Undeterred by Maryland’s experience, this year Kentucky lawmakers introduced a bill requiring CMS approval before a settlement can be awarded for future medical expenses. The bill is sitting motionless in Kentucky while insurers and claimants experience delays in getting settlements approved and paid. The longer it takes to get a settlement approved, the longer the insurer has to make additional benefit payments. In addition, the reporting of these set-asides adds additional processes to the workflow of insurers, eliminating the efficiencies hard-won by putting into place technology solutions designed to optimize and streamline claims operations.

Technology May Be the Answer

As state laws and regulatory initiatives progress—sometimes with unintended consequences as seen in the cases of Maryland and Kentucky and perhaps even Florida—technology might be the only way to truly address rising medical expenses. Workers’ compensation medical claims require compliance with a myriad of multi-jurisdictional regulations, reporting to multiple state and federal organizations at various times (subject to constant change), and a cost-containment approach that eliminates leakage wherever possible.

Insurers, however, can leverage technology to limit medical cost increases where they have the most control: their own claims management environment. The challenge is to incorporate compliance and reporting efficiently and accurately into the claims operation as part of an overarching cost containment strategy in the face of mounting medical costs—not an easy task when penalties for noncompliance are steep and opportunity costs associated with missed savings even steeper.

Putting the right technology in place to reduce the impact of rising drug and other medical expense costs on workers’ compensation claims requires incorporating compliance, reporting and cost containment capabilities into the claims operation.

For instance, medical bill review software can be deployed to assist in writing rules to pend costly pharmacy bills to be reviewed and negotiated outside the standard review process using pre-negotiated pharmacy benefit managers and specialized preferred provider organization networks. With this technology, insurers (and ultimately states) can address ever-increasing drug costs in a meaningful way.

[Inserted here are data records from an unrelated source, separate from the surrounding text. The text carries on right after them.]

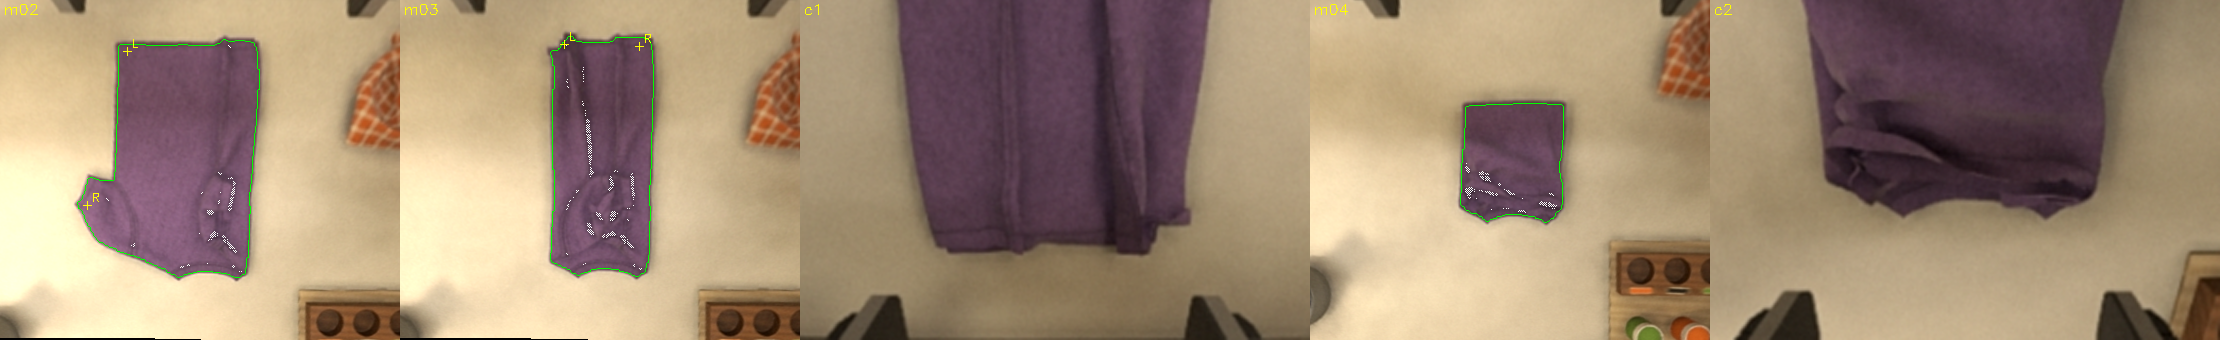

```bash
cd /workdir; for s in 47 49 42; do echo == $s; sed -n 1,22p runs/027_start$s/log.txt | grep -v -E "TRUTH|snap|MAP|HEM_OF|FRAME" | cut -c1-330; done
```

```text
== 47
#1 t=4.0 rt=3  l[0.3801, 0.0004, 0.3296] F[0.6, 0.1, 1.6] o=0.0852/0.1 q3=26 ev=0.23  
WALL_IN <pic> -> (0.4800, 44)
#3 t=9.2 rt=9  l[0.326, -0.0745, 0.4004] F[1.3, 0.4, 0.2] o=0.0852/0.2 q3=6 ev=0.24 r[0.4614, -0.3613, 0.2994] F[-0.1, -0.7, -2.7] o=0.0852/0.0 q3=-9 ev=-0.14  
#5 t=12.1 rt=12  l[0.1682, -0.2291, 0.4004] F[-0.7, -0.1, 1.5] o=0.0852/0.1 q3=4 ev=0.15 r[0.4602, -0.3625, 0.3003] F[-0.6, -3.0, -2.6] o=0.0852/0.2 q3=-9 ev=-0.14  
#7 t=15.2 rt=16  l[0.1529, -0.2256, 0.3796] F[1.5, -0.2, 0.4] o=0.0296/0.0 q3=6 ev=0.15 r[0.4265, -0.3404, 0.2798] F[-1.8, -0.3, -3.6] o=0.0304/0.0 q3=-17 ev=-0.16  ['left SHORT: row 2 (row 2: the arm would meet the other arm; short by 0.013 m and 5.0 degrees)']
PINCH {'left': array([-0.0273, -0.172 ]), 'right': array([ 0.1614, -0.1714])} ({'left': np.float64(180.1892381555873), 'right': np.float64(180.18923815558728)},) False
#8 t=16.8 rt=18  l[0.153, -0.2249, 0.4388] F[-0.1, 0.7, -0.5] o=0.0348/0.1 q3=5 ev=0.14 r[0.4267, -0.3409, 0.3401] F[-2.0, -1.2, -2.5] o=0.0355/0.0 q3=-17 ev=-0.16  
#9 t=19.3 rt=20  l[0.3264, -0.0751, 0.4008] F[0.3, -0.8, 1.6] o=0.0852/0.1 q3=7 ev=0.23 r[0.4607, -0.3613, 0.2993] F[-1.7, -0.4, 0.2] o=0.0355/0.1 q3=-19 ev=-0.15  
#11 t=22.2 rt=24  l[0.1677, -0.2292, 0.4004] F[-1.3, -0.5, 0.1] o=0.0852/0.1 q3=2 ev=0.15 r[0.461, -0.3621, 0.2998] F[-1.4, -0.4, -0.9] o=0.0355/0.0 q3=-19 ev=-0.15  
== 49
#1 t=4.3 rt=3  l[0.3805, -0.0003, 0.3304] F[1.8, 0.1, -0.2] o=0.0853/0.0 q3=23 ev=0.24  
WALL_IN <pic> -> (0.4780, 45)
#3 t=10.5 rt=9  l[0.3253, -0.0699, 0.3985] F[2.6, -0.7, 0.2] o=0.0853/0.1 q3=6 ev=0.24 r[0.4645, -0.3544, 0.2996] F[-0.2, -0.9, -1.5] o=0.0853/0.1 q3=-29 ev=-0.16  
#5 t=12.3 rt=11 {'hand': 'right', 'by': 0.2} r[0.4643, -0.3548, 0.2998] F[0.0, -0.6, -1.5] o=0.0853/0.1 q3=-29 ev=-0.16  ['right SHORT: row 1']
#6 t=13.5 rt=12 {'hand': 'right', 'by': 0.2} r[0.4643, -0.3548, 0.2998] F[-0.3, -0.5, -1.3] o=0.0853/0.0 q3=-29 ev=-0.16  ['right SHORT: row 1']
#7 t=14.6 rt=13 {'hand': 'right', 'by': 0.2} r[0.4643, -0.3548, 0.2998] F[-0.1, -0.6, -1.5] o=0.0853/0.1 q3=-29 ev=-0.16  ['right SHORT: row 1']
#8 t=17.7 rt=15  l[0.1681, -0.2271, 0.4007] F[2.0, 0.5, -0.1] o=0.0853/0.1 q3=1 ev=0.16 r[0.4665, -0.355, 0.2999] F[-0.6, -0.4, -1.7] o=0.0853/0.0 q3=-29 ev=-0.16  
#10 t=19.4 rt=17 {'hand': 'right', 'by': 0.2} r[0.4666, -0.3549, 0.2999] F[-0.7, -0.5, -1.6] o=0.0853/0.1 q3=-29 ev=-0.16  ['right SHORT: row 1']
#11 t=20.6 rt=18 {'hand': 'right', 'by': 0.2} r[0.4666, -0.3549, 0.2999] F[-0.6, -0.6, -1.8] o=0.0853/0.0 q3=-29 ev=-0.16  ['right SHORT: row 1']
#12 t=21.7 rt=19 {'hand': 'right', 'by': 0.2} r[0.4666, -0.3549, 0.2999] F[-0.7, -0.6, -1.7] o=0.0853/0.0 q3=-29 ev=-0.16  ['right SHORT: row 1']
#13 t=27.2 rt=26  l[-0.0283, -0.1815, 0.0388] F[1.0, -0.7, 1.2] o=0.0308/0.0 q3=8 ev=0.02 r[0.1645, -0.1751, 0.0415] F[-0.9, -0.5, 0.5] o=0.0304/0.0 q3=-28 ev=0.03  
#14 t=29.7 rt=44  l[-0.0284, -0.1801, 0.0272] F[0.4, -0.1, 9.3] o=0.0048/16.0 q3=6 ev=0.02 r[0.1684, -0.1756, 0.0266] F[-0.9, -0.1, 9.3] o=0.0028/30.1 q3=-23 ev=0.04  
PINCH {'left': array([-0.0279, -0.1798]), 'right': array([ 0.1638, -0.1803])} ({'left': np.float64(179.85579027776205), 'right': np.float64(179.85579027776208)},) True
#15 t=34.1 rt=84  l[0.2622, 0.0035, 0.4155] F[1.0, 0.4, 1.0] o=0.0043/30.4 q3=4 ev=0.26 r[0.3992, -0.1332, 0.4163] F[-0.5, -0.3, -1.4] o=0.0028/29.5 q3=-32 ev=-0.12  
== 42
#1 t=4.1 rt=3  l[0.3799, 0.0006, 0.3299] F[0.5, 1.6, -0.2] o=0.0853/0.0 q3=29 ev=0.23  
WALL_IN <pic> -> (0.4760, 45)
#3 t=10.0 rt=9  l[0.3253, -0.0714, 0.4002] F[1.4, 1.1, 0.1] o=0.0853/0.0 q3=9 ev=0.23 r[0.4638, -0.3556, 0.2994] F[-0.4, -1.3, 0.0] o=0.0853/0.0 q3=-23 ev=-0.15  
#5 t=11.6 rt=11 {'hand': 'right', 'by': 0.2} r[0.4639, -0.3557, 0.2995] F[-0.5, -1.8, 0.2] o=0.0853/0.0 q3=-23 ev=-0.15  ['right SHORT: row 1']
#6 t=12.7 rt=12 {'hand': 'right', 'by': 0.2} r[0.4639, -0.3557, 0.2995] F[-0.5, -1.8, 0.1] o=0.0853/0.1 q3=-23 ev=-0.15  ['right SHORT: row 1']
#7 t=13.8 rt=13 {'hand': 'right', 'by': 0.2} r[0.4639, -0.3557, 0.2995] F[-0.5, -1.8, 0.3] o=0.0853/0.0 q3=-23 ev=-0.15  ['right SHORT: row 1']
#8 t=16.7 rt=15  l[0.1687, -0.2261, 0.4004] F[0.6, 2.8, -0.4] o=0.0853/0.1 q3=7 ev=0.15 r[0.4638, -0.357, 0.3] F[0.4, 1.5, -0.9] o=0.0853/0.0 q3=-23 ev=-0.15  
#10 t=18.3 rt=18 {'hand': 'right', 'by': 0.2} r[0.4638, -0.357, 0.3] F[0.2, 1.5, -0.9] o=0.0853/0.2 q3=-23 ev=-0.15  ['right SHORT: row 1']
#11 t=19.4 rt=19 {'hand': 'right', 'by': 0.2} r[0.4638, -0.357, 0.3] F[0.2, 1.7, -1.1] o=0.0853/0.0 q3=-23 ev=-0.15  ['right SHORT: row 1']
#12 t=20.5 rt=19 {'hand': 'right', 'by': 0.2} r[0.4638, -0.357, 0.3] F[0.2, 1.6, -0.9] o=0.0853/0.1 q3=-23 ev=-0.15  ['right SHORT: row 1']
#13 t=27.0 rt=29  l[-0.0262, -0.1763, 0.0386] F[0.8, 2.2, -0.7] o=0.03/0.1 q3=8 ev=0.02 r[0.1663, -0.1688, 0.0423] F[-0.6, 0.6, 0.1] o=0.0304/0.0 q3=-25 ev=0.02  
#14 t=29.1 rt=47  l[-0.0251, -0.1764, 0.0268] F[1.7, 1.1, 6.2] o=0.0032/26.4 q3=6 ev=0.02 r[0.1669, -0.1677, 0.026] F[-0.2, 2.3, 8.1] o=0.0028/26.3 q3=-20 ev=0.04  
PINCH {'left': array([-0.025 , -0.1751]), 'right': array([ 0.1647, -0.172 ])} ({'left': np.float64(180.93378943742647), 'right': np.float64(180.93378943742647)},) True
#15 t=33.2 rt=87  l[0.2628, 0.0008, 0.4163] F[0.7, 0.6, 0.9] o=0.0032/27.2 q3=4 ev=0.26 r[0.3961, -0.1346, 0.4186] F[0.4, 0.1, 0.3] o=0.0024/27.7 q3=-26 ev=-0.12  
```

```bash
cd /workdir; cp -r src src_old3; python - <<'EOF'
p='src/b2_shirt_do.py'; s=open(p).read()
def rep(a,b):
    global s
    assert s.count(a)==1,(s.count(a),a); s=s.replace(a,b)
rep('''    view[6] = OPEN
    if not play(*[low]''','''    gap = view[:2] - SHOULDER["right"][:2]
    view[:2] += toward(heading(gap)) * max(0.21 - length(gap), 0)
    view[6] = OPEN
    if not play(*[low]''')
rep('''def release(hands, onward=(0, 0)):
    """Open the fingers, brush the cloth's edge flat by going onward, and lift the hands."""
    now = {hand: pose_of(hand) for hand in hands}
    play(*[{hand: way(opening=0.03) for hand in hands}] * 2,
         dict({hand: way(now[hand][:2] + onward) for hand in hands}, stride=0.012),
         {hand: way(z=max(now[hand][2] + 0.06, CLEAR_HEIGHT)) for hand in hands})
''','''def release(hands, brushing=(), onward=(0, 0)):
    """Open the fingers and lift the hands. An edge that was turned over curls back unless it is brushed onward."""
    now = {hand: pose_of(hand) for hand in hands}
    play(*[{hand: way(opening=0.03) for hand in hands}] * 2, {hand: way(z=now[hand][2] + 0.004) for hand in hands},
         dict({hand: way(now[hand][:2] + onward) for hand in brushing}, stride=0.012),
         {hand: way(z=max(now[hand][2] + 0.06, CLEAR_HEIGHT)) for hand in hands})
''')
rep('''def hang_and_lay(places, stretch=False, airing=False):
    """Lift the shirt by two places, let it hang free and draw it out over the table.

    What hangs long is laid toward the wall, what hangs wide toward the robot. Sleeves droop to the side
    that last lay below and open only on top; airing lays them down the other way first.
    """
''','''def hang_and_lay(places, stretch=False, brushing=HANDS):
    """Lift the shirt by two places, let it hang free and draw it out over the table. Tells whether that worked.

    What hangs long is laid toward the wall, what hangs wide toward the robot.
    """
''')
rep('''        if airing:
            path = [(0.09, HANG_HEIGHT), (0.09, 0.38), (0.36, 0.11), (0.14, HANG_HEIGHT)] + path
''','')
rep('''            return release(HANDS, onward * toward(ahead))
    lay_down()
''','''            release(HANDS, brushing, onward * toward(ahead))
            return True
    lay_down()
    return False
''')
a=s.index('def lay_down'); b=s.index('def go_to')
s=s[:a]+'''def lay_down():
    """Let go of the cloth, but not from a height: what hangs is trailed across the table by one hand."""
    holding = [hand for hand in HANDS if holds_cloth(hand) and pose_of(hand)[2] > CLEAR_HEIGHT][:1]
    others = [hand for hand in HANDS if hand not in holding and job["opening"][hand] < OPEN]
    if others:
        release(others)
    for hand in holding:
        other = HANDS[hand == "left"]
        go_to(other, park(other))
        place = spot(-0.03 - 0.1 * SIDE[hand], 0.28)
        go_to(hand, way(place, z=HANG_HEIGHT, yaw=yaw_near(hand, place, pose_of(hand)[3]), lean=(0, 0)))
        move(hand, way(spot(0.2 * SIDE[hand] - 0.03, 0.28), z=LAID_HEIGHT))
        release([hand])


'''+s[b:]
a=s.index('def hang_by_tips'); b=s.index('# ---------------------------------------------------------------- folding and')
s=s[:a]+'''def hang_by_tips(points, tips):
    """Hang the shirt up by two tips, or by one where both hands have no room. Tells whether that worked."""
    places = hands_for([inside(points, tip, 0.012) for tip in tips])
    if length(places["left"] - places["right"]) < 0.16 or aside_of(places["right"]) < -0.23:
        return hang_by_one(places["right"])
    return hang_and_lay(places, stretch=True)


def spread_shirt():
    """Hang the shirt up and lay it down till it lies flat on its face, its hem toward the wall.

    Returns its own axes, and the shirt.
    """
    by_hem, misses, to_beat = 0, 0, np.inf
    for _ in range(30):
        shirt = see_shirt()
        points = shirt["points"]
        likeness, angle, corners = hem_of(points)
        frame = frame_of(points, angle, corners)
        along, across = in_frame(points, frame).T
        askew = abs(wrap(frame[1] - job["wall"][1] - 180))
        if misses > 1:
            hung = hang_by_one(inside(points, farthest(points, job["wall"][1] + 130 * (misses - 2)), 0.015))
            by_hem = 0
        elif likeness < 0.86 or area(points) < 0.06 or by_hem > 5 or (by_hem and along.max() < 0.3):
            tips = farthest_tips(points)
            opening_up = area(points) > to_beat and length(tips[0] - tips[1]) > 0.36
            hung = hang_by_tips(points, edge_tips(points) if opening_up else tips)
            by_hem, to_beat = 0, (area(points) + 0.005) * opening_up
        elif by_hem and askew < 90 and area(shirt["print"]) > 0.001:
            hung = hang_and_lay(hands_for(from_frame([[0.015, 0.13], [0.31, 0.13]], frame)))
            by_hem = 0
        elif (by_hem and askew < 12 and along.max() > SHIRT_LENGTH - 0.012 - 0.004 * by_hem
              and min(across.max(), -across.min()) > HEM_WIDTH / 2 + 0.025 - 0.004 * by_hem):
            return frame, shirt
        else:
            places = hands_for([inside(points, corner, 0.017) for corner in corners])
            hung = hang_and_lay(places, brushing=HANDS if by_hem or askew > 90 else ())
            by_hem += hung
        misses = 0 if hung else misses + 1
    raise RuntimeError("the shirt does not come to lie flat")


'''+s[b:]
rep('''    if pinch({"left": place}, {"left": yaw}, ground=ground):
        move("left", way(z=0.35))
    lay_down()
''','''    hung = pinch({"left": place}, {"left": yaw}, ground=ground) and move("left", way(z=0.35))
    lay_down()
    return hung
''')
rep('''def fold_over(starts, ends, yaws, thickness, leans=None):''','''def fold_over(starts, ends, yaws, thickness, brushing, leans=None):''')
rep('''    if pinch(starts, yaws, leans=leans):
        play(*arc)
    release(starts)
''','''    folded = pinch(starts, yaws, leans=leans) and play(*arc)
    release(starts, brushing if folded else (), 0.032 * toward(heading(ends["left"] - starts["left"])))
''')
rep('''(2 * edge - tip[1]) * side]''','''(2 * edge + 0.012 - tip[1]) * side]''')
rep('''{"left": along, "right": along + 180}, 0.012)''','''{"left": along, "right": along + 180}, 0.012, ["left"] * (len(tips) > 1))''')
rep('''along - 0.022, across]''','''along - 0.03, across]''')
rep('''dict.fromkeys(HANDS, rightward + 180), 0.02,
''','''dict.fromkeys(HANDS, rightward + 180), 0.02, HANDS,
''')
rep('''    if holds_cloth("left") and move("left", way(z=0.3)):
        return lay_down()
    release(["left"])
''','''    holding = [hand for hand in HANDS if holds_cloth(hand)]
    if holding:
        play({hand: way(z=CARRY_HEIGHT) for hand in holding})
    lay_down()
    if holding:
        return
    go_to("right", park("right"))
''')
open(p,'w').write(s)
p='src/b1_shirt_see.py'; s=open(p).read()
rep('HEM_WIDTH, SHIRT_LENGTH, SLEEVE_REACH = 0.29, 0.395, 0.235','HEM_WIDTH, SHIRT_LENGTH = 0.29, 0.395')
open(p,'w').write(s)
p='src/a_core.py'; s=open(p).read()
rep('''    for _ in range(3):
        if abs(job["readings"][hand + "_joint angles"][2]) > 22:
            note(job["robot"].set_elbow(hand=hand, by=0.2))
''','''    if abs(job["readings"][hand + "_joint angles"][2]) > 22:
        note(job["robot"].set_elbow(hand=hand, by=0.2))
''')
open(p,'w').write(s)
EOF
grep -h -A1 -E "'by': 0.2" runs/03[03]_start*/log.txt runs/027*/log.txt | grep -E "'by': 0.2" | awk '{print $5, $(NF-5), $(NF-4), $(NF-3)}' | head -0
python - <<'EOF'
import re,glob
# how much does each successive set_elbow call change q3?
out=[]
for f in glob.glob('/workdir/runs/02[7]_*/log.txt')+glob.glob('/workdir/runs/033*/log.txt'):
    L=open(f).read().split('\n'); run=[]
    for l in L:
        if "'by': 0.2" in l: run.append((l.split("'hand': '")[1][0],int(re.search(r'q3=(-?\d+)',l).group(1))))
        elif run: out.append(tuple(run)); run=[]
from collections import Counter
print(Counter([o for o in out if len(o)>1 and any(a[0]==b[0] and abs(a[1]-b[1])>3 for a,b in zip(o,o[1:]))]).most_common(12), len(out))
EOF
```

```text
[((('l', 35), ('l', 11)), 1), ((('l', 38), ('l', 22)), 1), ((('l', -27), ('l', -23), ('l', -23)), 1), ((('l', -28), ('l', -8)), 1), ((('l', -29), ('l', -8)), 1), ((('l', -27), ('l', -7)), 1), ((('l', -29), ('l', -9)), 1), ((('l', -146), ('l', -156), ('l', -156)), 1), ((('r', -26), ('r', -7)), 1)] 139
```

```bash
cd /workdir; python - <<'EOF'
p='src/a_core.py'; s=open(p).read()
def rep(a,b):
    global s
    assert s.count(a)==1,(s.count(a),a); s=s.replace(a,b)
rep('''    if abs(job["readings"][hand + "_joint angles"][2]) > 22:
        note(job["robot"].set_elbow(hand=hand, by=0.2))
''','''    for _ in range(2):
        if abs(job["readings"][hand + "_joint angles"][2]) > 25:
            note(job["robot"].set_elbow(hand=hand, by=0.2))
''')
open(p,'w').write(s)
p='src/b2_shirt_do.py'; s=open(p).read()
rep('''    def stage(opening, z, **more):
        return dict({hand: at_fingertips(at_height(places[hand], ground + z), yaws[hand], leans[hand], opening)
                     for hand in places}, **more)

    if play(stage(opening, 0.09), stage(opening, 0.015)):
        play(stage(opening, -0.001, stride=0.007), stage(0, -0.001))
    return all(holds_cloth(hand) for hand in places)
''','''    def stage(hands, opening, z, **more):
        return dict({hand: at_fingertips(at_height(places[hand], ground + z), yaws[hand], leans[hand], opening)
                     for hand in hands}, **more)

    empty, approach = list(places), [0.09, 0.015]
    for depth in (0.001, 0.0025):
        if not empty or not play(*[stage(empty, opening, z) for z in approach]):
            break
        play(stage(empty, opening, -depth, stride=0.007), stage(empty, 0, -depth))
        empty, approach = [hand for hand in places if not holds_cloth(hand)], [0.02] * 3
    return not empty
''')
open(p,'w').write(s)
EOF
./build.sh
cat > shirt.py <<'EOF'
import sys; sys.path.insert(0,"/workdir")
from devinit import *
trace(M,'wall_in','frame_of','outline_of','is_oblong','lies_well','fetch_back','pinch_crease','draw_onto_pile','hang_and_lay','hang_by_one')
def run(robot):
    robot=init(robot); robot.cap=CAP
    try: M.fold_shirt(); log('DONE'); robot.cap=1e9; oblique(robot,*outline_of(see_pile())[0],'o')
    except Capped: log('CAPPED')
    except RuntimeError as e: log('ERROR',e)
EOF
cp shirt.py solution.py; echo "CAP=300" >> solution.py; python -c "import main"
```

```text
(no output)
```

An automated reporting solution that provides web-based reporting of first and subsequent reports of injury and medical bills helps lower claims reporting costs, increases claim accuracy, reduces manual processing and data entry, and maintains compliance with state EDI reporting requirements. This technology helps claims administrators remain in compliance with multi-state regulations and the constantly evolving CMS reporting, query and response formats.

Taking medical bill review for workers’ compensation to the next level—opening up critical claims information to all parties involved in the workers' compensation claim—is likely where the future of claims management is headed. In this scenario, claims examiners, managed care experts and the patient quickly and easily locate participating network providers and other information relevant to a workers' compensation claims transaction in real time. Injured workers receive the detailed information that will help them heal and return to work faster, and insurance payers are able to improve their claims processes by accessing the savings available from pre-negotiated networks and providers, enabling a more efficient, cost-effective claims process.

Technology is the only sure way to tackle the rising drug cost epidemic and steady increase in medical expenses. The law works in unpredictable ways, and regulation is a permanent part of the workers’ compensation landscape.